The women in my head: first, the preliminaries.

Time flies.  It’s been almost two months since my brother James died, and almost two months since my last post.  Birthdays remind me of the passage of time, and today is Laura’s birthday, the eighth since she died.  She would have been 66 today.  I have a hard time imagining her retiring.

Despite my silence here, I have been very busy in retirement—tutoring, troublemaking, and writing.  My Muslim student from West Africa, who was so phlegmatic about Trump’s election, has received an order to leave the country.  We’ve spent a lot of time these past two months driving around New Jersey to find a lawyer.  We both wish my daughter Justine lived closer, but one of the members of his Masjid has helped him find a lawyer in Philadelphia to work on his appeal.

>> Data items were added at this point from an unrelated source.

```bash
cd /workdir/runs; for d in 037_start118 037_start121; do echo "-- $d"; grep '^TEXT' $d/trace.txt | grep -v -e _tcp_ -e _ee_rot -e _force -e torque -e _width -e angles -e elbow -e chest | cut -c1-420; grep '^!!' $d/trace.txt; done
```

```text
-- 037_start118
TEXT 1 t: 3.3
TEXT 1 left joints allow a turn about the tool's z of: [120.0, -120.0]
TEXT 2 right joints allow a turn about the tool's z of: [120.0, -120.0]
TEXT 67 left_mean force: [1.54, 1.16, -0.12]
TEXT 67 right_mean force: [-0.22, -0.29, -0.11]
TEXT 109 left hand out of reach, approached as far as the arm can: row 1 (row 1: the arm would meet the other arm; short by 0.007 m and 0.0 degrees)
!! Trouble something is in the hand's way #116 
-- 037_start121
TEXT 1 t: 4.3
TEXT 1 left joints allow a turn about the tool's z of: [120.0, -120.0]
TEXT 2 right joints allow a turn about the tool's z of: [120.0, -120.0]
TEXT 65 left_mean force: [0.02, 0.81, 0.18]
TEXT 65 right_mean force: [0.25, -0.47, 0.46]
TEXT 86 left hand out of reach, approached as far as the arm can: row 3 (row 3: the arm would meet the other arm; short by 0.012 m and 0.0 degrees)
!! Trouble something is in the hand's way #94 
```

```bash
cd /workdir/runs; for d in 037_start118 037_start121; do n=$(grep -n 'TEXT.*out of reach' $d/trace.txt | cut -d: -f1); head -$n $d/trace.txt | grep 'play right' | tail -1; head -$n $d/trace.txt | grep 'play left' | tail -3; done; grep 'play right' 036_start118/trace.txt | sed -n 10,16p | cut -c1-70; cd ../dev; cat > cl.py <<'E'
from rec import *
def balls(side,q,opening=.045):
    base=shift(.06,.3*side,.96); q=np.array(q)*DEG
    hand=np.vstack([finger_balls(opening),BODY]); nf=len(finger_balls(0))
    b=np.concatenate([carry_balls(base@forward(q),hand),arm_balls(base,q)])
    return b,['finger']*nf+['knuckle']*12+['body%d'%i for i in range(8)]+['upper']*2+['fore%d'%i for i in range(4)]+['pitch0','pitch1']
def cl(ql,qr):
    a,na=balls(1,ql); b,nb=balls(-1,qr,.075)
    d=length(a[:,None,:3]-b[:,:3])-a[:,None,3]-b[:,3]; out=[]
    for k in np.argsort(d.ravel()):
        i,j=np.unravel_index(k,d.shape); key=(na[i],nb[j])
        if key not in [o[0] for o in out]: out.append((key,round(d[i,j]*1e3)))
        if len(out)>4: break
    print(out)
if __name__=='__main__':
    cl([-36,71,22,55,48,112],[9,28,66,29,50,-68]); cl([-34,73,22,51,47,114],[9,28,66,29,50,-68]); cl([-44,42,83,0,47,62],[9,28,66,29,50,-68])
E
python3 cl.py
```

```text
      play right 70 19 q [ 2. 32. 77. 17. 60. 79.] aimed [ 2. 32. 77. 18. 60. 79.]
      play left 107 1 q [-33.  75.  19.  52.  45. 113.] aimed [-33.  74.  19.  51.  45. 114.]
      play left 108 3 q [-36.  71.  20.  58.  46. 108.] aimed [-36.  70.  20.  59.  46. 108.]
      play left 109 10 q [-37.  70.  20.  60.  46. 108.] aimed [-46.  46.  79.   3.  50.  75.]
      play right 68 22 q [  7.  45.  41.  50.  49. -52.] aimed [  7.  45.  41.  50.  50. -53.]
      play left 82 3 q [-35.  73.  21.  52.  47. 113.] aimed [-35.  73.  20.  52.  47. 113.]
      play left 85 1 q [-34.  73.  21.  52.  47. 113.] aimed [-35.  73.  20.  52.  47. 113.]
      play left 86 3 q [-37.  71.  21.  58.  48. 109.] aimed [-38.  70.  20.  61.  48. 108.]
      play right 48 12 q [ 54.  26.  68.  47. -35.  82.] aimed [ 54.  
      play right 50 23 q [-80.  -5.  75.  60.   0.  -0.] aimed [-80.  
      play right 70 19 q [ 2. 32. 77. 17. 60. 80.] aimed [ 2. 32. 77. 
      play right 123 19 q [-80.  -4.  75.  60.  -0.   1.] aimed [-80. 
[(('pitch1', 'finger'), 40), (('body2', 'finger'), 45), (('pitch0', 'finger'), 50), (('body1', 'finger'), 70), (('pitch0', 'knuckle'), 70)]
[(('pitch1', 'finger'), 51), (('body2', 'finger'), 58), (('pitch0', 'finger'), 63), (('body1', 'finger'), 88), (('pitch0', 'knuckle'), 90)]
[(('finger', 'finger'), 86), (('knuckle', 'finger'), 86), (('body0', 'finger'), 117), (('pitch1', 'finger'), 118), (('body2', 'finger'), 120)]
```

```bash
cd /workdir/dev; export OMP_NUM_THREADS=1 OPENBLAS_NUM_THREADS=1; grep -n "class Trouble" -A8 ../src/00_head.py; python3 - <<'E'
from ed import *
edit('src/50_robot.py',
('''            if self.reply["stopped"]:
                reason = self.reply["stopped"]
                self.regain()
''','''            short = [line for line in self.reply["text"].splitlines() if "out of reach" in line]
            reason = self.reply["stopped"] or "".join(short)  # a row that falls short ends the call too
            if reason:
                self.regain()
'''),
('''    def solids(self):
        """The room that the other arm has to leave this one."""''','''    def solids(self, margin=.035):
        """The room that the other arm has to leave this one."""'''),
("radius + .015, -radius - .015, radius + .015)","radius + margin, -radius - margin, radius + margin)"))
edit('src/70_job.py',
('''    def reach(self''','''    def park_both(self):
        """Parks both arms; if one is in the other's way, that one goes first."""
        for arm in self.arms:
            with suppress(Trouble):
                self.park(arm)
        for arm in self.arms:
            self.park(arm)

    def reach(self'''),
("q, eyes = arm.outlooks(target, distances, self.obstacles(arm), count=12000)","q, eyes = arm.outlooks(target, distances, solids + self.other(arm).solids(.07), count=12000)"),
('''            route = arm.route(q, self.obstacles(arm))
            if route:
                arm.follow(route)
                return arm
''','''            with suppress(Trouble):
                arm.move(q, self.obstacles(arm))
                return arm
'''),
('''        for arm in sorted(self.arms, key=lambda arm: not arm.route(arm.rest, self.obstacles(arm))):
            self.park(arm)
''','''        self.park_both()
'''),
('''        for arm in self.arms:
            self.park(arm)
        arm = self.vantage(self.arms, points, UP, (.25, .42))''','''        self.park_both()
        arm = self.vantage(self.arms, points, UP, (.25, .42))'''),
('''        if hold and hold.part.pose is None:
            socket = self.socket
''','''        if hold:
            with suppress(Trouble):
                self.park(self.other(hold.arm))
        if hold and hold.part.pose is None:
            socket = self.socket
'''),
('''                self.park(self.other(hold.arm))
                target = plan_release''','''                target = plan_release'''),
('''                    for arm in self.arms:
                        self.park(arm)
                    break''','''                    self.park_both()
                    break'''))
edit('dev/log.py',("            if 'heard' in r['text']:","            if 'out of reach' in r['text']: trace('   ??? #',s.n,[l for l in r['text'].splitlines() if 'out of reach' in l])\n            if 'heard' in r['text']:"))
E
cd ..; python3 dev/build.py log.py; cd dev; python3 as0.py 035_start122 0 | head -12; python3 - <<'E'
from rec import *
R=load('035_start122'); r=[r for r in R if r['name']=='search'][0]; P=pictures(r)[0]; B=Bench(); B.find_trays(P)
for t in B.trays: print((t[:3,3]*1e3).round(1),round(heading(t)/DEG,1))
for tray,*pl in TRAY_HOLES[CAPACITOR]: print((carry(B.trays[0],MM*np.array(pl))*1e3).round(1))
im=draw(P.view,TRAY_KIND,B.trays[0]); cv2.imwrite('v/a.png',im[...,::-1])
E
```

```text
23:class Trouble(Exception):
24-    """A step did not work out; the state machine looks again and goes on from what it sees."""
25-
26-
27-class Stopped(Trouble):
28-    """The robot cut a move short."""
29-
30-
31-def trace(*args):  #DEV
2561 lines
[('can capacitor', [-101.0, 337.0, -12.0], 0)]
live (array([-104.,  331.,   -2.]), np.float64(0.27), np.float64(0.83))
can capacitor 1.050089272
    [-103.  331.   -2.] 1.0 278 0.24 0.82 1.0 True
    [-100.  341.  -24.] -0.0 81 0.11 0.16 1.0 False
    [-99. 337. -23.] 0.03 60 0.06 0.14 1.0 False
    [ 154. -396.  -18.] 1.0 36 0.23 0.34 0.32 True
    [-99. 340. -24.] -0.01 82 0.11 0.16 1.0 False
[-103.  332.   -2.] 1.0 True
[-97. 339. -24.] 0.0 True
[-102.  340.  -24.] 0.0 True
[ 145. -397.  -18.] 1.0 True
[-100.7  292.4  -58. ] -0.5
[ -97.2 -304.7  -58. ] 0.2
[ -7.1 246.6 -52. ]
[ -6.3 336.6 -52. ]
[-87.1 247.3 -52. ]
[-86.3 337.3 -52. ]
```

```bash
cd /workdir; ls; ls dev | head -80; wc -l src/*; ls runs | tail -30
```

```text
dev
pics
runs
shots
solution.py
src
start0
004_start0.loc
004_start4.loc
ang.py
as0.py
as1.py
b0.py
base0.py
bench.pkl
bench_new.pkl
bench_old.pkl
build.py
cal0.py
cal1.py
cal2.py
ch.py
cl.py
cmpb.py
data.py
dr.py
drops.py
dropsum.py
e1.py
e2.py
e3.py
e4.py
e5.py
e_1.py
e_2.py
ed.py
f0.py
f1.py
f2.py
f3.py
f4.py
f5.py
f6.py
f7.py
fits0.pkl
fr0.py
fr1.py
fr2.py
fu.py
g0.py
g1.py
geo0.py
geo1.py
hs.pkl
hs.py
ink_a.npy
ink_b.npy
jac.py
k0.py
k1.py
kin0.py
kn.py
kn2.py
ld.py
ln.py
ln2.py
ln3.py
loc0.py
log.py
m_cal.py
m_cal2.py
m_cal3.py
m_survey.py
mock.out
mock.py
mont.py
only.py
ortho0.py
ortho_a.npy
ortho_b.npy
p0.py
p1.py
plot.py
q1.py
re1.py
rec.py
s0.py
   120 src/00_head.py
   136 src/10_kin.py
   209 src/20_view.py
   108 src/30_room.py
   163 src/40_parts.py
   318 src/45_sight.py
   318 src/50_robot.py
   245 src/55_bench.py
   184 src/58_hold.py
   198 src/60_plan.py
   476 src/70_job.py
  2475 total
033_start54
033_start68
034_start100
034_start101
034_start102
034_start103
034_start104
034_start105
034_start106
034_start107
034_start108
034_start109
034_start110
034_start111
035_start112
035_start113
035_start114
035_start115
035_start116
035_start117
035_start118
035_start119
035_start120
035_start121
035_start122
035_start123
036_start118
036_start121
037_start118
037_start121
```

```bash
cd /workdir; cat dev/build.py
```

By “troublemaking,” I’m mean working with Indivisible Princeton, the Fair & Welcoming Coalition of Mercer County, and the Central Jersey Coalition for Justice, which organized a very successful event in Trenton this past weekend as a sister to the national March for Racial Justice.  My research for writing intersected with last week’s Indivisible Princeton meeting, where two speakers talked about the roots of Charlottesville.  Later in the week I studied the Buddhist sutta on “the root of all things.”  According to ancient commentaries on the sutta, the same processes that the speakers saw at work in Charlottesville are at work in how we conceive things: grasping for what’s mine, pride, and wrong-headed views.

Tragically we see these same factors at work today among Buddhists in Burma.  Five years ago I was arguing with my fellow American Buddhists that we should be ashamed of the persecution of the Rohingya and of the silence of Buddhist leaders at that time.  Some argued that these nationalist monks are not really Buddhist.  Yet, some of them continued to post, sign petitions and write letters with me to protest what has been going on.  In practice we do not differ.  But those who used the not-really-Buddhist line to look the other way and to stay silent should be ashamed.  The recent appeals from the Dalai Lama and other Buddhist leaders follow on previous statements and letters to Burmese authorities.  I’m afraid that their pleas will continue to fall on deaf ears until the leading monks in Burma speak up.  Right now they are acting too much like Pope Pius XII.

I had only intended to write a few lines to cover the gap since my last post, but this obviously went on longer than that.  In my next post I will get back to how my discovery of a book led to reflecting on how much my writing has been influenced by women writers.

One Comment

  1. FWIW I am afraid that no merely moral plea will have any effect in Myanmar – it must likely would have to have a vast economic ramification to it.